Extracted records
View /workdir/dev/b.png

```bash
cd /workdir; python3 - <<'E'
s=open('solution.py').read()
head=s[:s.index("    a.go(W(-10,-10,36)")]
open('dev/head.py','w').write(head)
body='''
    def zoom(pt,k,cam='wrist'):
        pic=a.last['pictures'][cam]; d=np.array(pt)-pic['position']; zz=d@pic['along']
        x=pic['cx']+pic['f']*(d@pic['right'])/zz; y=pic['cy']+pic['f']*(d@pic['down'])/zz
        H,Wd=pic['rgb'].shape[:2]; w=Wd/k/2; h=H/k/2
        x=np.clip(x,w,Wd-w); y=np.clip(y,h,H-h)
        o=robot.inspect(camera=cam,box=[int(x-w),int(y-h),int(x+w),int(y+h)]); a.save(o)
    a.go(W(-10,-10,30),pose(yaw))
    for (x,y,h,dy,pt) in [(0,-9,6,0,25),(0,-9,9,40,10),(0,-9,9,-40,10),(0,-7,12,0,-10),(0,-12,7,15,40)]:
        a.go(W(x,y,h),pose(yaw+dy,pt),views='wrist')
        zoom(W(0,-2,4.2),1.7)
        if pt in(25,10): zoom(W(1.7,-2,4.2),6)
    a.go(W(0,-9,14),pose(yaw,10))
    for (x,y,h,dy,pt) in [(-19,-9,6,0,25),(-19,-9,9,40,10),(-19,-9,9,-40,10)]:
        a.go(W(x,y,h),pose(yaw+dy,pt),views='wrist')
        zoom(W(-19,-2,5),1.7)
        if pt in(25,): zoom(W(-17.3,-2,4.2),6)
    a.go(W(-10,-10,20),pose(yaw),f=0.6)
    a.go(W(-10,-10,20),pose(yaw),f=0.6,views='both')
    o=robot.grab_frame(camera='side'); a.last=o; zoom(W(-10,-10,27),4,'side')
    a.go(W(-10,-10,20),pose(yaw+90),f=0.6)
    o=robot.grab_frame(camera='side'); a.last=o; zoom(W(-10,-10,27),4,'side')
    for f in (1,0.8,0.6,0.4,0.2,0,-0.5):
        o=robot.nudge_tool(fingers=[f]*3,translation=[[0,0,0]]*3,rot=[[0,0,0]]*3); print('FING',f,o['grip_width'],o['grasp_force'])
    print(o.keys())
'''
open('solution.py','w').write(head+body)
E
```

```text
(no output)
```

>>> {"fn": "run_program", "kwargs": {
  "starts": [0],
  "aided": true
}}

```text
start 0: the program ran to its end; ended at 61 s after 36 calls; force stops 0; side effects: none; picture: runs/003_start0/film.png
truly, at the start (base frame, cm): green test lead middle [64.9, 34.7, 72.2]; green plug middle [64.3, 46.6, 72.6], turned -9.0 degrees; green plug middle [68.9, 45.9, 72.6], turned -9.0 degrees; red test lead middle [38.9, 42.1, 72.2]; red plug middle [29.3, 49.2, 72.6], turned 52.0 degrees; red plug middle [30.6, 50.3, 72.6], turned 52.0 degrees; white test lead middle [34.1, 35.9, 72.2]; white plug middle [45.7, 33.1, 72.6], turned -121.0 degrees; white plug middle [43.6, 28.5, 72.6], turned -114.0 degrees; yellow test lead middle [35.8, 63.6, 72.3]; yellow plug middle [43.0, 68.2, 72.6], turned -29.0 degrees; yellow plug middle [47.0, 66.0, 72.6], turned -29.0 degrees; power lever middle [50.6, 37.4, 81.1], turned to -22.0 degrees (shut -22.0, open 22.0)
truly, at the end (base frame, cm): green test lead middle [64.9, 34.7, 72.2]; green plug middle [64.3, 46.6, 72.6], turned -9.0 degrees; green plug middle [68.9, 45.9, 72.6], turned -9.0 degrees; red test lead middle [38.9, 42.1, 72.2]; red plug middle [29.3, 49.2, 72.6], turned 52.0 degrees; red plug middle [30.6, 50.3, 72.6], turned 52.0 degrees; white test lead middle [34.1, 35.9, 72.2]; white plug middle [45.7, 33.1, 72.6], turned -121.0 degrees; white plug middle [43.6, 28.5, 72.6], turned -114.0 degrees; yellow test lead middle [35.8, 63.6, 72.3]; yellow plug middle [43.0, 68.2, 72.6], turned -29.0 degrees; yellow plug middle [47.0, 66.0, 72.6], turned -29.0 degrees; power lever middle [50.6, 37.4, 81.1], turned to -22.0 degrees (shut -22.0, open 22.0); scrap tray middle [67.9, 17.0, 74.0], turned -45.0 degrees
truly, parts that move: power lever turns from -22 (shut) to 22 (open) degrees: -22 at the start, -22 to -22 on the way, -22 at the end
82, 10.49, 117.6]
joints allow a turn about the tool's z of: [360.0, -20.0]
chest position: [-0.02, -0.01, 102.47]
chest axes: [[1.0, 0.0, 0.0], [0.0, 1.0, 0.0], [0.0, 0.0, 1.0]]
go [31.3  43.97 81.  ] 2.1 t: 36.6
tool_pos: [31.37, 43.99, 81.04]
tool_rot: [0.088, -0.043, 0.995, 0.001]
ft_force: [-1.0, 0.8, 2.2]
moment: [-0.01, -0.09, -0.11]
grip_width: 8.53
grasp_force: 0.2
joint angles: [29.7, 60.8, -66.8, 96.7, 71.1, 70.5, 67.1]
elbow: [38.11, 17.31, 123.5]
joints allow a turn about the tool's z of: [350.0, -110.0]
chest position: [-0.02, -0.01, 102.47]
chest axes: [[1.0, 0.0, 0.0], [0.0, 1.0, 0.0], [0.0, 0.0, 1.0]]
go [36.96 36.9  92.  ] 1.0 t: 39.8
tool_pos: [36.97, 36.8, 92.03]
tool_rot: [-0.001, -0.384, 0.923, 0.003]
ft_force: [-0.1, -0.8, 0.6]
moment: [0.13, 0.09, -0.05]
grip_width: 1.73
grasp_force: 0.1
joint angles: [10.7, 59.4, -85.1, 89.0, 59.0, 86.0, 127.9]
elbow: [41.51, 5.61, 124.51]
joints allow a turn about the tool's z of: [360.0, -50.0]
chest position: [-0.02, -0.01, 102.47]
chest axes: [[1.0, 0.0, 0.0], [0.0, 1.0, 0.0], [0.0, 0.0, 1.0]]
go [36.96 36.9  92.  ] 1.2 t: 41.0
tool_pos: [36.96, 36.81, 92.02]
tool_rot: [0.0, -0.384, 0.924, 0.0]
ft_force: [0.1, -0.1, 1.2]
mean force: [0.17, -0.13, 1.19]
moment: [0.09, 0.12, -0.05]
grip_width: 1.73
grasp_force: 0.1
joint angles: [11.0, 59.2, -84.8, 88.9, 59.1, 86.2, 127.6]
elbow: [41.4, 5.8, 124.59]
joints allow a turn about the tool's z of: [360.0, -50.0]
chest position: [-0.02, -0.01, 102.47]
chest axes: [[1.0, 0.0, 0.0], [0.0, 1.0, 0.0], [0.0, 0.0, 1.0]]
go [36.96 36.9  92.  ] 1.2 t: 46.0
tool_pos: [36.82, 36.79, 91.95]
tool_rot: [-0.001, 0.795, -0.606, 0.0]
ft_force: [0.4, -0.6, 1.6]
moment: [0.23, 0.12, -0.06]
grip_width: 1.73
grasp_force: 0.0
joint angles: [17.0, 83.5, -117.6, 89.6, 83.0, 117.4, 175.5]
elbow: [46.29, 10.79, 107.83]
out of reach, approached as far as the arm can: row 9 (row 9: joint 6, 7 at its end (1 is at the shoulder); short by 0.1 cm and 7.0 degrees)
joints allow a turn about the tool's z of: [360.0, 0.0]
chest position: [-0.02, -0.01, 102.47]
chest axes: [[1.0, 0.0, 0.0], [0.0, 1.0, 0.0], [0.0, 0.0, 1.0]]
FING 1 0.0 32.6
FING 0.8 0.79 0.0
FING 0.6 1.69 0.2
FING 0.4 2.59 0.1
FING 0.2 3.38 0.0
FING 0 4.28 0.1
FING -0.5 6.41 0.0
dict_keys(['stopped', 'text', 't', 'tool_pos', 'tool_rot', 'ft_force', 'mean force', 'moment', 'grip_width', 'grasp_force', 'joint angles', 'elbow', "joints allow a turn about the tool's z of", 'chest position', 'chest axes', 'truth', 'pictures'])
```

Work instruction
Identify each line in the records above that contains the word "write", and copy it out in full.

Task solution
open('dev/head.py','w').write(head)
open('solution.py','w').write(head+body)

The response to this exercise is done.